I found myself wishing for more philosophical analysis of the validity of the religious conclusions drawn from Darwinism. It seems easy to admit many have believed evolution to have wide-ranging moral, political, and theological implications. But should evolution really have such a central place, and can such conclusions be drawn without input from philosophy and theology? Historians have called attention to a wide variety of factors influencing the rise of secularism in the 1800s and 1900s. It would also have been interesting to see Ruse engage more with alternative accounts of the significance of Paley and Darwin for Christianity. For instance, William Paley’s design argument and its demise due to evolution are important elements of the story Ruse tells. However, some theologians (like recently Michael Hanby) have argued that aspects of Paley’s argument already represented a compromise of classical Christian theology.

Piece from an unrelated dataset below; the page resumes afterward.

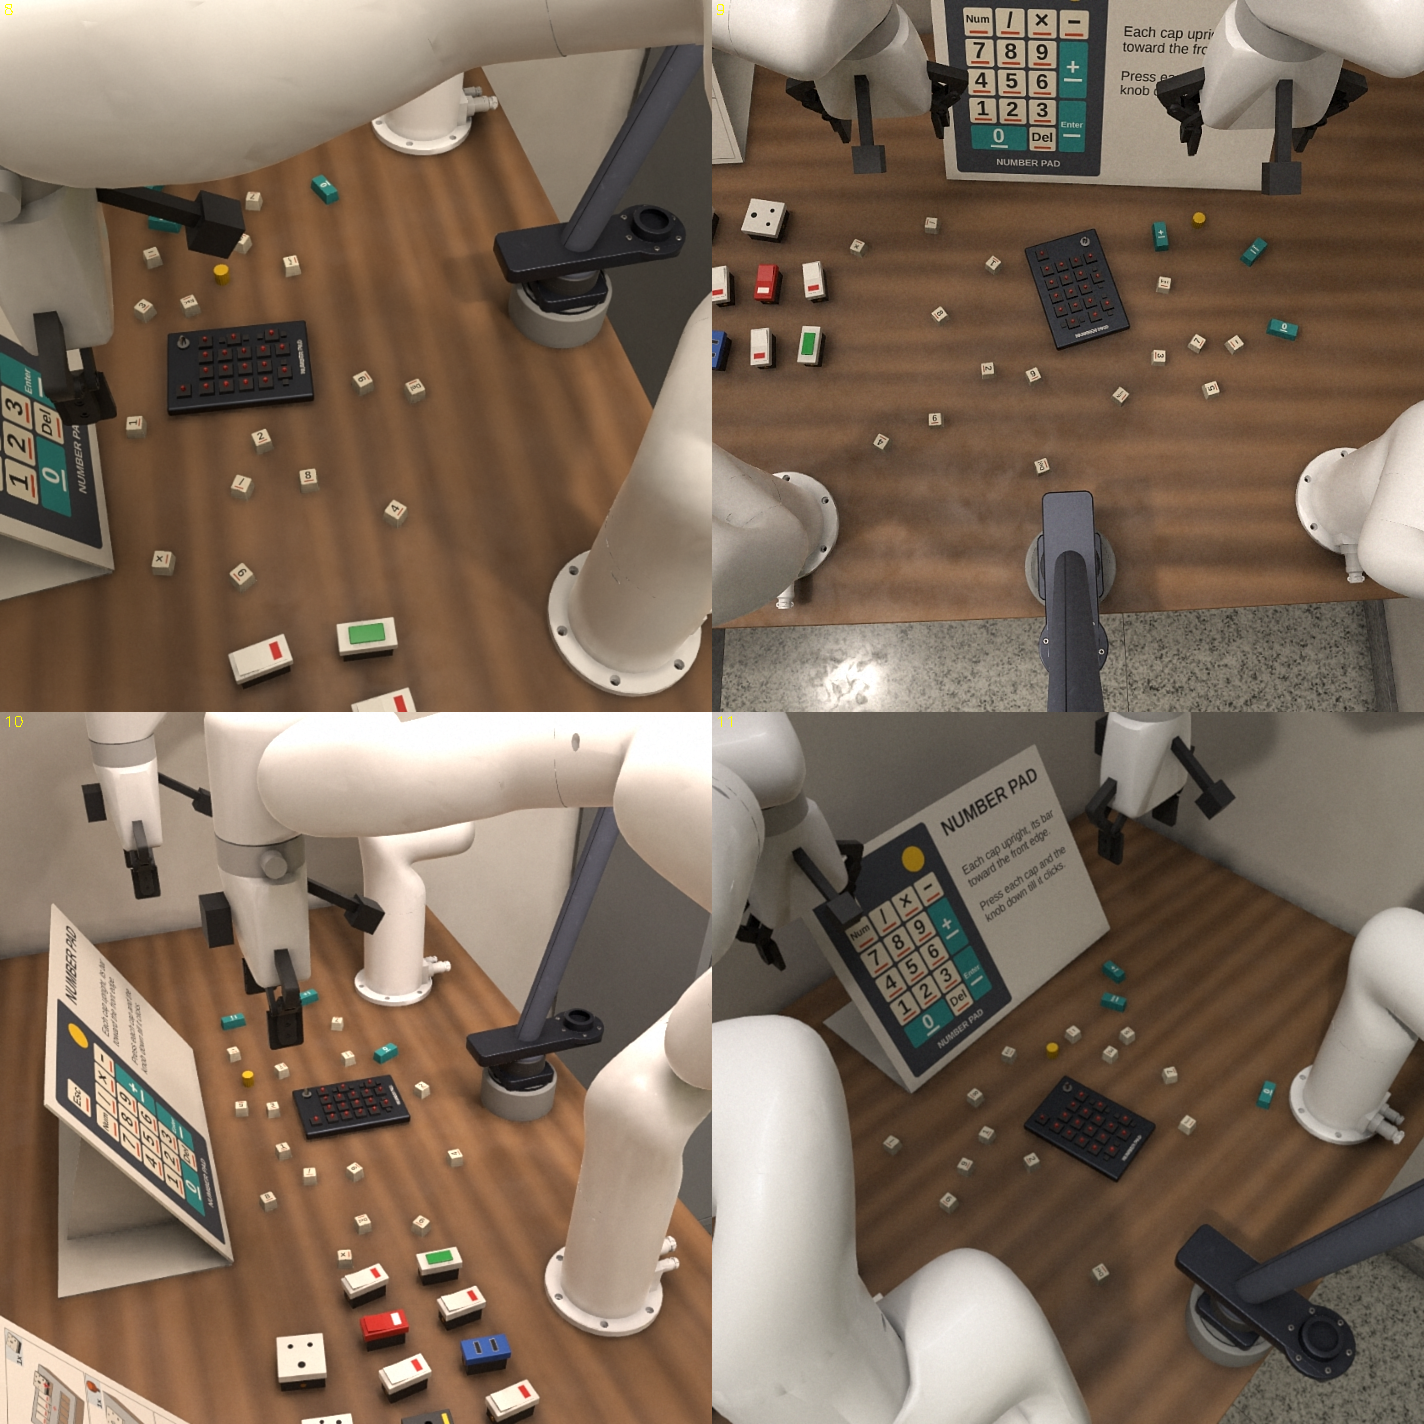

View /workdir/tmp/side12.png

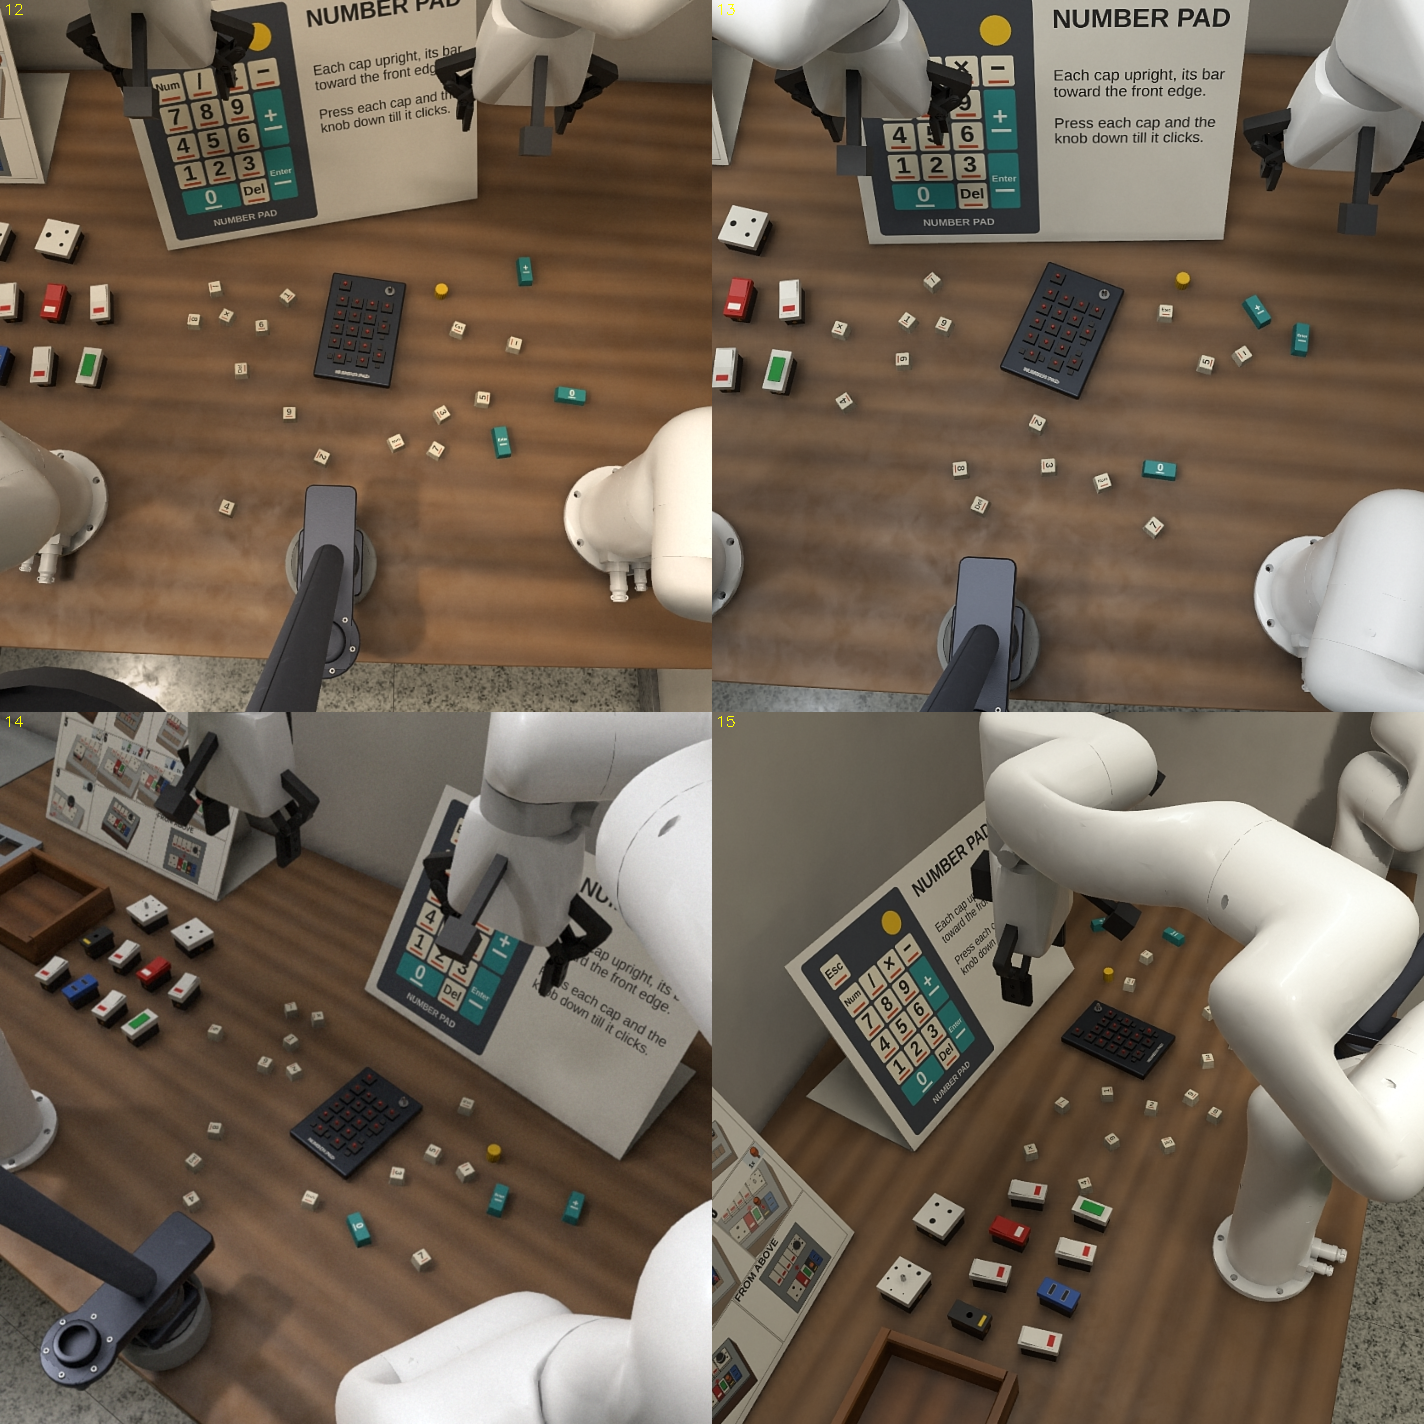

In an earlier book (Can a Darwinian Be a Christian? Cambridge University Press, 2001), Ruse argues that Darwinism is compatible with Christianity. In this book as well Ruse refers to many writers who have defended the possibility of Christian belief after Darwin. And Ruse admits that evolutionary biologists need not subscribe to Darwinism as a religion. Nevertheless, Ruse also seems to agree with the essence of his “Darwinistic religion” in the respect that Darwinism does, for Ruse, have significant implications for our understanding of God. For Ruse, in the post-Darwinian world “not only does nature not sing, it is hard to hear the tunes of Heaven either … After Darwin, meaning has been drained from the world and all is laid on faith” (282). It seems then that Ruse would agree with what he earlier termed the essence of Darwinism as a religion. However, Ruse does this by emphasizing the ambiguity of the world and its openness to many different understandings.
Though Ruse’s research seems solid overall, there are some places where his descriptions appear inaccurate. For instance, Paley did not “blithely ignore” objections to his design argument (16), but devoted sections of his Natural Theology to the problem of evil and other objections. Ruse argues that for C. S. Lewis, “scientific thought leads to materialism and a downgrading of human nature, something truly revealed only through the Christian religion” (258). However, Lewis emphasized that the problem is not science, but the ideology of scientism; not evolution as a scientific theory, but evolutionism as a philosophical worldview. For Ruse to say that Lewis was critical of “scientific thought” seems to imply that no valid distinction between science and scientism can be sustained, but I doubt this is Ruse’s intent.
Indeed, the point of Ruse’s book is not to analyze the details of the arguments for and against Darwinism as a religion. Rather, Ruse seeks simply to demonstrate the existence of such a religious perspective, and to show that its influence can be fruitfully studied by analyzing literature. In this task Ruse succeeds, and his book will surely inspire further research into the topic.
Erkki Vesa Rope Kojonen is Postdoctoral Research Fellow in Theology at the University of Helsinki.